Memory 202 may store application 81 and/or CT/CBCT data 214. Application 81 may, when executed by processor 204, cause display 206 to present user interface 216. The application 81 may include a machine learning application or system as described herein. The user interface 216 may include one or more aspects of the user interfaces described below. Network interface 208 may be configured to connect to a network such as a local area network (LAN) consisting of a wired network and/or a wireless network, a wide area network (WAN), a wireless mobile network, a Bluetooth network, and/or the internet. Input device 210 may be any device by means of which a user may interact with workstation 80, such as, for example, a mouse, keyboard, foot pedal, touch screen, and/or voice interface. Output module 212 may include any connectivity port or bus, such as, for example, parallel ports, serial ports, universal serial busses (USB), or any other similar connectivity port known to those skilled in the art.
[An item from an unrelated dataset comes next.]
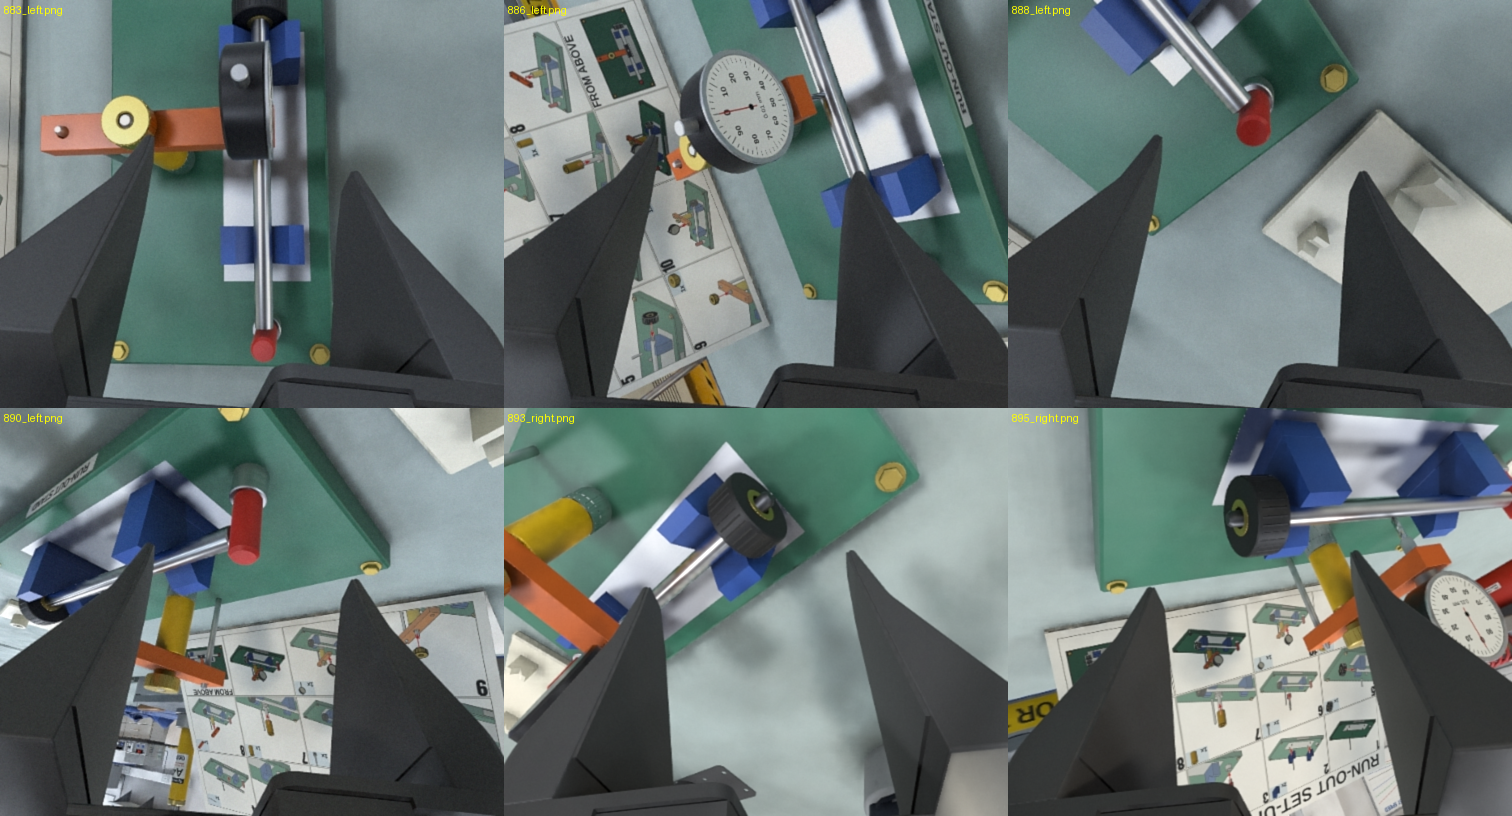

Though described in connection with a bronchoscopic implementation, this disclosure is not so limited and other motor-driven medical device or catheter systems, which may include one or more cameras, may be employed without departing from the scope of the disclosure. Similarly, the methods described herein may be executed in connection with one or more robotic- or manually-controlled and robotically-driven catheter systems. In such implementations, the bronchoscope may be replaced in full or in part by a catheter, catheter sleeve, steerable catheter, and other similar devices.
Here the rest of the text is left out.